There are alternatives in the field of civil judicial cooperation, such as the multilateral Hague Conventions, which provide a framework for cooperation between the EU and third countries.”
The logic of the European Commission’s reported approach may to some seem hard to follow but some UK lawyers argue that it may be a kind of blessing in disguise as it could boost the UK‘s standing as a location for international arbitration proceedings, as such proceedings fall outside the scope of the 2007 Convention.
We shall have to see what happens but many would hope that the EU and the UK can resolve their differences over this issue.

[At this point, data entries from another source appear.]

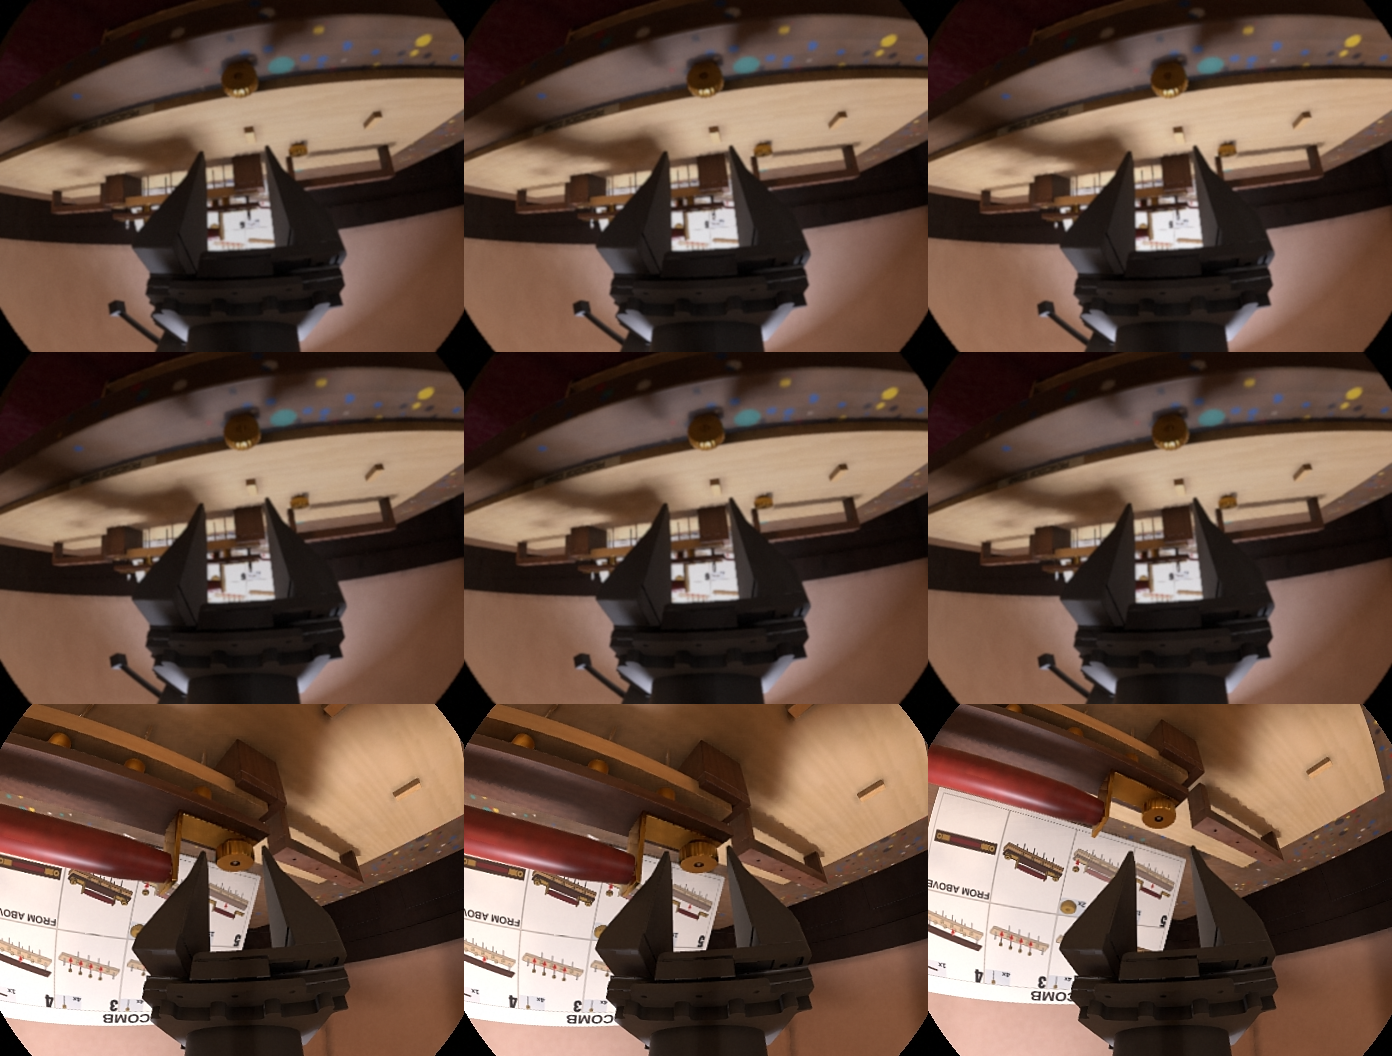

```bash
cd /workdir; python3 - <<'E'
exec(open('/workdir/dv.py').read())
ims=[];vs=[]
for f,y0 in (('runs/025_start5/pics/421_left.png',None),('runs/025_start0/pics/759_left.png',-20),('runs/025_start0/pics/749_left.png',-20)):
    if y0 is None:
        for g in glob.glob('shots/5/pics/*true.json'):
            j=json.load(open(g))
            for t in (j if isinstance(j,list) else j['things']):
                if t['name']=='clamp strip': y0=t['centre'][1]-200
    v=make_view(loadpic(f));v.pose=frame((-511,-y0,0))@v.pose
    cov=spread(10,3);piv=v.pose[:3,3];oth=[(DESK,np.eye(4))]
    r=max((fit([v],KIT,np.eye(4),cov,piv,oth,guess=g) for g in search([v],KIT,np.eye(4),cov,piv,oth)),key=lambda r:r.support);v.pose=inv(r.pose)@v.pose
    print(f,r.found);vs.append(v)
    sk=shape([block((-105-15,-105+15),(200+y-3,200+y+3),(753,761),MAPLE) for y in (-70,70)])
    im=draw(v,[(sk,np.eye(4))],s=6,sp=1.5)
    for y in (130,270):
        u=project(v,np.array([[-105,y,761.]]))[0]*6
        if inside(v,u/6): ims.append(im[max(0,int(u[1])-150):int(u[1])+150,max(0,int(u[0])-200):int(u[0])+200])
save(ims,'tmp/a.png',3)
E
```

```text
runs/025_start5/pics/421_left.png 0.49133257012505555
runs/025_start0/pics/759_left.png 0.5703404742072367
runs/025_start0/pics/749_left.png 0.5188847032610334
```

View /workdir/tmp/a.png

Brexit and the Future Fund
One of the UK Government business support schemes set up to address the consequences of Covid-19 was the Future Fund scheme, which closed to new applicants on 31st January 2021.
Under this scheme, the UK Government made available equity-convertible loans, ranging from £125,000 to £5 million, to innovative UK companies which were facing financial difficulties due to the coronavirus outbreak. A number of conditions had to be satisfied, including a condition that the investee company concerned had to have raised at least £250,000 in equity investment in the previous five years.
Unfortunately, it appears that a number of the UK Government investments under the Future Fund scheme have proved unsuccessful, with the investee companies concerned going into insolvency procedures. In other words, the UK taxpayer has essentially been left to pick up all or some of the bill for these failed UK Government investments.
The UK financial press has criticised the perceived lack of transparency in the investment process for these Future Fund convertible loans, with the names of the investee companies concerned not being made publicly available for business confidentiality reasons, as if these investments had been like typical private sector venture capital investment transactions where similar confidentiality practices might have prevailed.
The Times, in Articles on 12th and 14th April 2021, has explained that Future Fund convertible loans have been classified as commercial loans rather than “state aid” falling within EU State Aid rules which applied to the UK until the UK-EU post-Brexit transition period came to an end on 31st December 2020. This means that the Future Fund convertible loans did not have to be reported publicly or approved under the EU State Aid rules concerned.
If Brexit had not happened, one wonders whether there would have been more transparency in the public disclosure of information about the Future Fund investments concerned. Whilst some of those investments might have failed anyway despite the business case for those investments (given the risk-based nature of those investments), other such investments might not have been made in the first place or, if made, scrutinised more closely if they had been subject to more rigorous review under EU State Aid rules applying to them.
In The Times Article of 14th April 2021, Katherine Griffiths, The Times Banking Editor, concluded: “Created in a scramble to help save the economy, the [Future Fund’s] terms are now worth revising. Taxpayers have a right to know what they’ve paid for – good or bad.”
The EU has been criticised recently for its allegedly over-cautious approach in responding to Covid-19 (particularly in the context of Covid-19 vaccine production), but perhaps in some areas (such as transparency under the EU’s State Aid rules) there are lessons for the UK to learn in implementing its ESG (Environmental, Social and Governance) and other investment criteria.